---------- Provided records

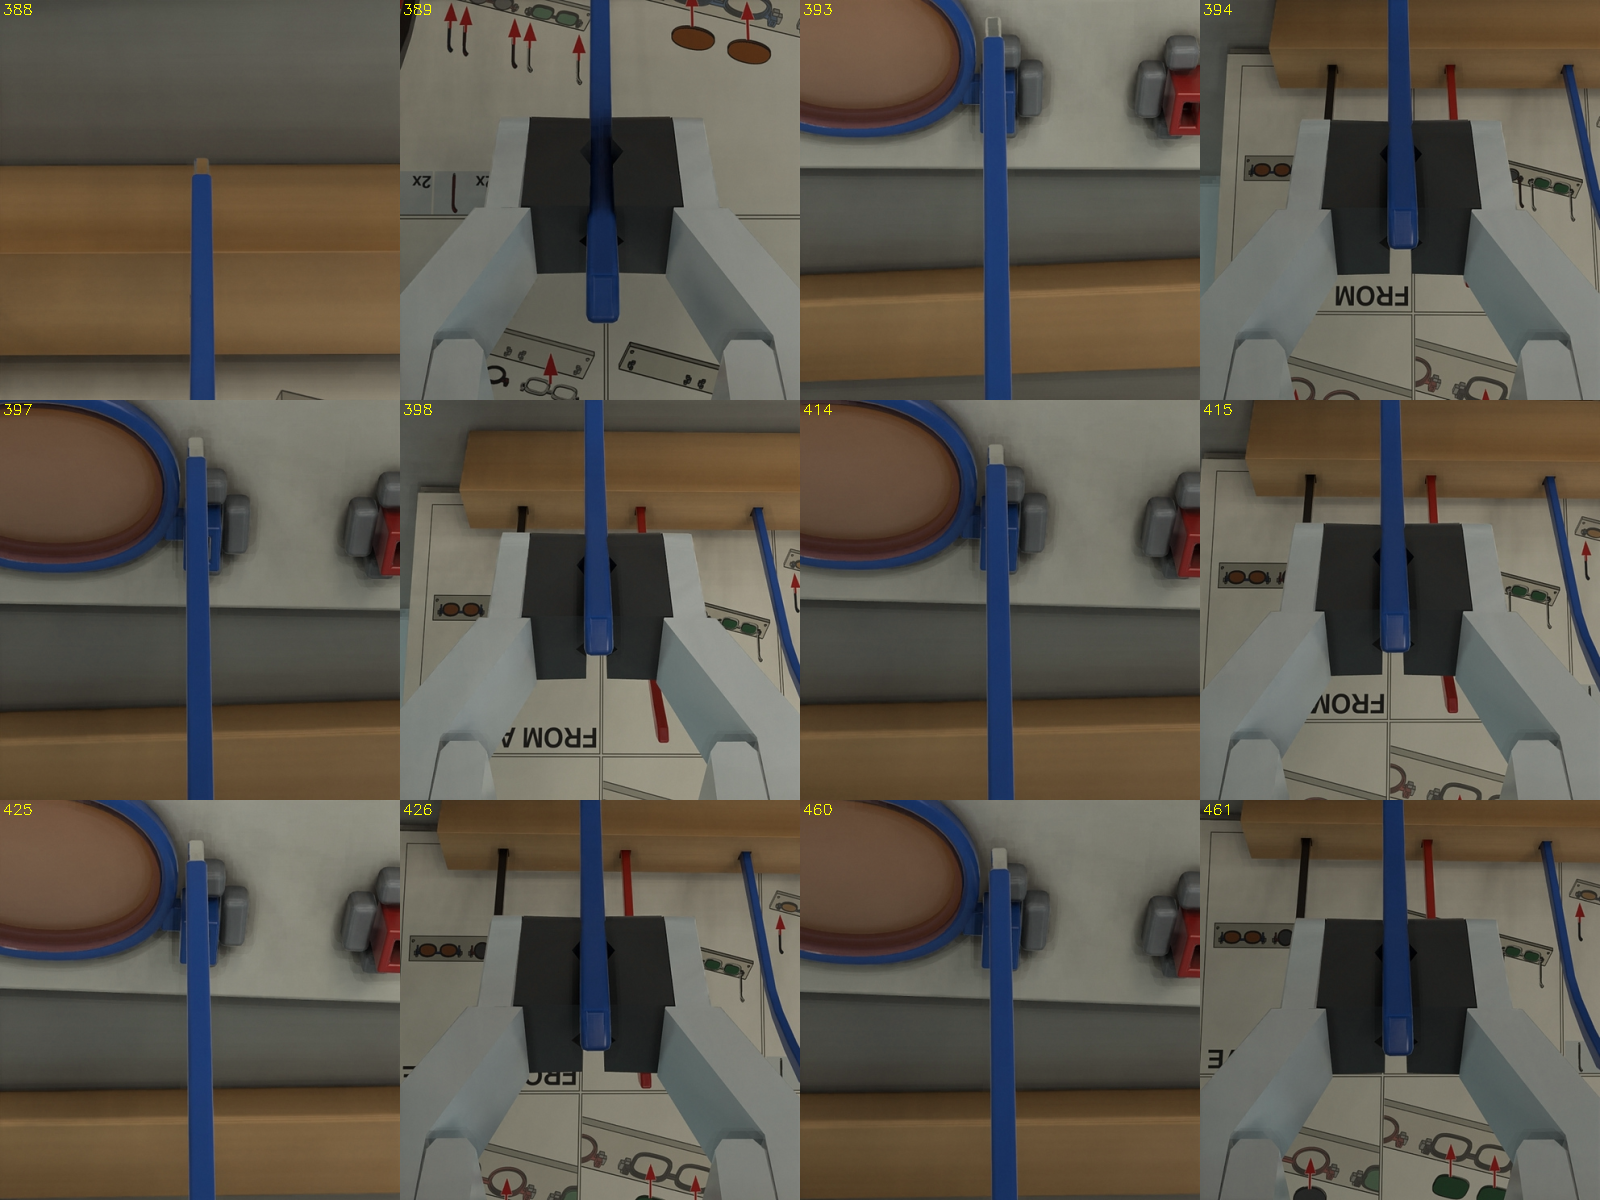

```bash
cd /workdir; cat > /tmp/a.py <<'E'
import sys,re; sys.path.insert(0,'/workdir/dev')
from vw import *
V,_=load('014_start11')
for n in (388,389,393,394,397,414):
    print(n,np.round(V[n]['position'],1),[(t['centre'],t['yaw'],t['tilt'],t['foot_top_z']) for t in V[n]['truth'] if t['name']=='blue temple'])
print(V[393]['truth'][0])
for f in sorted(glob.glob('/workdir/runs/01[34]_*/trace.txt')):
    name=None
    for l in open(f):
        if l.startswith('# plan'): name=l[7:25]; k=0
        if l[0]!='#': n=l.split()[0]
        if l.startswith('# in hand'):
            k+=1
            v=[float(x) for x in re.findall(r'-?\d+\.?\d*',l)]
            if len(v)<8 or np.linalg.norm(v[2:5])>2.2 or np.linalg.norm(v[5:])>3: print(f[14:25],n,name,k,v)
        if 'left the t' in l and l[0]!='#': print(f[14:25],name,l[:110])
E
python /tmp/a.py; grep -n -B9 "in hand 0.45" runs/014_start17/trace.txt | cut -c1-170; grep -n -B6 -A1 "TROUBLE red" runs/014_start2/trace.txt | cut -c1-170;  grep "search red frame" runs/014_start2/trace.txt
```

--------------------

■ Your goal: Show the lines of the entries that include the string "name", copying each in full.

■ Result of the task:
    print(n,np.round(V[n]['position'],1),[(t['centre'],t['yaw'],t['tilt'],t['foot_top_z']) for t in V[n]['truth'] if t['name']=='blue temple'])
    name=None
        if l.startswith('# plan'): name=l[7:25]; k=0
            if len(v)<8 or np.linalg.norm(v[2:5])>2.2 or np.linalg.norm(v[5:])>3: print(f[14:25],n,name,k,v)
        if 'left the t' in l and l[0]!='#': print(f[14:25],name,l[:110])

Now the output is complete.